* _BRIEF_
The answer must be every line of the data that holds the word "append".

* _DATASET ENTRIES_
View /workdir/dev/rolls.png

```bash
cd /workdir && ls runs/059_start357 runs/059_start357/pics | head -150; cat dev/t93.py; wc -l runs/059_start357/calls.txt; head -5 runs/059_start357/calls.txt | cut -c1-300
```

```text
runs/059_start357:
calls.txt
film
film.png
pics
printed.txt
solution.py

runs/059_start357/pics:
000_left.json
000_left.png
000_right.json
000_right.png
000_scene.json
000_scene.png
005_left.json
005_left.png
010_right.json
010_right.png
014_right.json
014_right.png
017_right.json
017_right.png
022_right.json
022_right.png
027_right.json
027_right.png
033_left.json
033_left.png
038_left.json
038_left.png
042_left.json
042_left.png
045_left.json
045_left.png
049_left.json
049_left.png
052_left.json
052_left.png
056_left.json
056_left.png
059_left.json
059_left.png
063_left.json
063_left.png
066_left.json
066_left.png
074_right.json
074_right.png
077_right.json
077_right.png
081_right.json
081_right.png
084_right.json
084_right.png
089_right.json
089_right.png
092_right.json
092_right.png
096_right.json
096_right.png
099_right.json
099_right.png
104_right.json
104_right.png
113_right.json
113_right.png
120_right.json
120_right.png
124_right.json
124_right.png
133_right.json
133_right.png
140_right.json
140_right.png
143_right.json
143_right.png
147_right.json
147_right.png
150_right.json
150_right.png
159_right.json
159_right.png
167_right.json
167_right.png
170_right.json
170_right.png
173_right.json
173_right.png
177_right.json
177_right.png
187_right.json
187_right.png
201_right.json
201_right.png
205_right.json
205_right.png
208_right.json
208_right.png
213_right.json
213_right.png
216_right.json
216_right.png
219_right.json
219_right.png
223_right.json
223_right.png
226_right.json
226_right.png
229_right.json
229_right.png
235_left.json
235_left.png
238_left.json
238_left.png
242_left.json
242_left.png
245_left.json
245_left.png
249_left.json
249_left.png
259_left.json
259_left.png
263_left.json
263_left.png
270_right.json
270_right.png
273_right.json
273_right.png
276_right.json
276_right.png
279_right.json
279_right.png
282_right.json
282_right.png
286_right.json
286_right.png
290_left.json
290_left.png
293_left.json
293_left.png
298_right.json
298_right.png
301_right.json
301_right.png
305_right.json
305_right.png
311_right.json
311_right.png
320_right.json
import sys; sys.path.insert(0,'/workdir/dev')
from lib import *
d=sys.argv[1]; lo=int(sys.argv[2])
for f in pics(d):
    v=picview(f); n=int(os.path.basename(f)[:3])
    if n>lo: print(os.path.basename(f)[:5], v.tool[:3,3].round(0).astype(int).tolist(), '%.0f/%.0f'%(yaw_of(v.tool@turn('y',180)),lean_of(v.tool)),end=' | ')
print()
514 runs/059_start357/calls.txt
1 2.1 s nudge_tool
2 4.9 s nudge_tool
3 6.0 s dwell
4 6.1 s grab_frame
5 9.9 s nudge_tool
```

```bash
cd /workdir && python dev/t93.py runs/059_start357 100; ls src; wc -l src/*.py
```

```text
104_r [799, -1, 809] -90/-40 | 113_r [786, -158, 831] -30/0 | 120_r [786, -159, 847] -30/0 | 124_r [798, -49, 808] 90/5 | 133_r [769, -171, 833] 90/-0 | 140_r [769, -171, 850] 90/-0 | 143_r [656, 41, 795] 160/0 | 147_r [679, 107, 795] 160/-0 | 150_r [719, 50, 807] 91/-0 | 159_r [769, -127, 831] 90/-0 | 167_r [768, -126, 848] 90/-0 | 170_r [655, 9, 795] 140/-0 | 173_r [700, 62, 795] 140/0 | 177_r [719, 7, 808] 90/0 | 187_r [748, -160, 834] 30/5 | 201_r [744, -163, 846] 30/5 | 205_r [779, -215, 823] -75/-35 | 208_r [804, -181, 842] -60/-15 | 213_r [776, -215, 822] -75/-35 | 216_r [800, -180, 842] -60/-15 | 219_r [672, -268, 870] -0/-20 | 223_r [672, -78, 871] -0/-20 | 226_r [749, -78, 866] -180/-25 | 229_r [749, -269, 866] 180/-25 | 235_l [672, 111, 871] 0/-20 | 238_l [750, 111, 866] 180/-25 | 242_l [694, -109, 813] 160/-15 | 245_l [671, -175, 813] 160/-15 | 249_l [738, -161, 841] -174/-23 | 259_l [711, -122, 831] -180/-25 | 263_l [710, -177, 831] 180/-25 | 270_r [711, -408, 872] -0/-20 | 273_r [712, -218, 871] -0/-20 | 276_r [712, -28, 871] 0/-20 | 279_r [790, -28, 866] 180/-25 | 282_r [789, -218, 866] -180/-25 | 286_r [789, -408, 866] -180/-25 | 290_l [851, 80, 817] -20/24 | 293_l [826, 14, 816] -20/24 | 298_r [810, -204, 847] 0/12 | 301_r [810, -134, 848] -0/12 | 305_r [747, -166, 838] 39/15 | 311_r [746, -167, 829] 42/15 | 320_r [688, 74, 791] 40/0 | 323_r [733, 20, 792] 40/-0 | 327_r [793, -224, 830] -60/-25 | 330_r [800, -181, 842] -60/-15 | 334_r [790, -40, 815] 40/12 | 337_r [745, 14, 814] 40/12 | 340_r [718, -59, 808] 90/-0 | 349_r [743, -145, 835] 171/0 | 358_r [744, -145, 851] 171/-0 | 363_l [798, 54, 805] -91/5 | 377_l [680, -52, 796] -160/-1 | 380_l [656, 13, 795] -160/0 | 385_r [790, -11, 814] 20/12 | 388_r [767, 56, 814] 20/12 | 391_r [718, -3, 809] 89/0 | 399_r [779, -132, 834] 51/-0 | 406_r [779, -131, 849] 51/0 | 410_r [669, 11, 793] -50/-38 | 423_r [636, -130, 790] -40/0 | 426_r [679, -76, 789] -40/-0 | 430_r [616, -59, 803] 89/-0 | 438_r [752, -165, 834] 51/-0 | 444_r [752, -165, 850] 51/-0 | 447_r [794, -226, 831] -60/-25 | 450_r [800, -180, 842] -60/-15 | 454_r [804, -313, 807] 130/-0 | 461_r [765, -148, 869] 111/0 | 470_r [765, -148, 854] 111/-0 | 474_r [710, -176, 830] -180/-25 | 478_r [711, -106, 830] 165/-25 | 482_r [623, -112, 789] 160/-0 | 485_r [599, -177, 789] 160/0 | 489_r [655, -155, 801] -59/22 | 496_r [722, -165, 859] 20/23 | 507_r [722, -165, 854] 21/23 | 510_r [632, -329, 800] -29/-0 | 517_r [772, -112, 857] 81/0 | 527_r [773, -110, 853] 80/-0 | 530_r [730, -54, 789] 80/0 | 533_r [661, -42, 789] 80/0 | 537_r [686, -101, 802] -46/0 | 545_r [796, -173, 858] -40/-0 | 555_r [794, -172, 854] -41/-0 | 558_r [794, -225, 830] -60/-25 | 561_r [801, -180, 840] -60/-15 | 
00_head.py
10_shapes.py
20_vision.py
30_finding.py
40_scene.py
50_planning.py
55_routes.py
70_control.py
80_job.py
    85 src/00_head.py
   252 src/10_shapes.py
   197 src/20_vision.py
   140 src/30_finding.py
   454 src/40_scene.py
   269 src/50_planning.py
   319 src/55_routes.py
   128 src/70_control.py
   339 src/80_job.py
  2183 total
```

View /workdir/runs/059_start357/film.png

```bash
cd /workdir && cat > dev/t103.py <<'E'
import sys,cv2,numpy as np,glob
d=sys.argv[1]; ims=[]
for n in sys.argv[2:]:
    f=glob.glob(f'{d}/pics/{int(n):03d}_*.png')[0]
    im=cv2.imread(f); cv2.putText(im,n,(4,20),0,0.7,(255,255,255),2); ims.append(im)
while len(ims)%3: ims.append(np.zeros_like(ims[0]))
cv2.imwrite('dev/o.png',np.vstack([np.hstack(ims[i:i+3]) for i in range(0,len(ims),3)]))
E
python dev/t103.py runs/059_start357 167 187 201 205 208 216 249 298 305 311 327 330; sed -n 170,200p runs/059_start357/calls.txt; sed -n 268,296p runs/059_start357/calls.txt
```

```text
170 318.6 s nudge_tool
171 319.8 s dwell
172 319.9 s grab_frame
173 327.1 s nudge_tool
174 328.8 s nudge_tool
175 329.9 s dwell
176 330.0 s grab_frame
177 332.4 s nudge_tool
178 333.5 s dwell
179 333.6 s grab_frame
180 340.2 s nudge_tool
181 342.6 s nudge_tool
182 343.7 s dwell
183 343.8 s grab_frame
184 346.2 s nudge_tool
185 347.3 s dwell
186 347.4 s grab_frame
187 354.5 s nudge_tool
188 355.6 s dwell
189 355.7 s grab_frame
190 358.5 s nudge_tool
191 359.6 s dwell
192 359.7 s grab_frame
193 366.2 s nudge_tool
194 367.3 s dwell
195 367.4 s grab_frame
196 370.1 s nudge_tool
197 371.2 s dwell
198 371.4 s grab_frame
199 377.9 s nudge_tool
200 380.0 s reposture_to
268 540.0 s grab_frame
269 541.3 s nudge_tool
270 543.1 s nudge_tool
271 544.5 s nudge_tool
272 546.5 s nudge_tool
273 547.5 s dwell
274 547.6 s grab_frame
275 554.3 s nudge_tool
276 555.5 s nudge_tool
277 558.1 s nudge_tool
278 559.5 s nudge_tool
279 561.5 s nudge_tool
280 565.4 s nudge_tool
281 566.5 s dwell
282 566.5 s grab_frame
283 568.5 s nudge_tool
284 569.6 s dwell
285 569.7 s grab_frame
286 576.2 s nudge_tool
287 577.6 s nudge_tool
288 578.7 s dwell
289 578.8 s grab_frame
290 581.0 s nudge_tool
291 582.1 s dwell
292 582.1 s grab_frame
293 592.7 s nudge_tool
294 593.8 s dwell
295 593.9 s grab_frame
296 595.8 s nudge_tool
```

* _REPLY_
    im=cv2.imread(f); cv2.putText(im,n,(4,20),0,0.7,(255,255,255),2); ims.append(im)
while len(ims)%3: ims.append(np.zeros_like(ims[0]))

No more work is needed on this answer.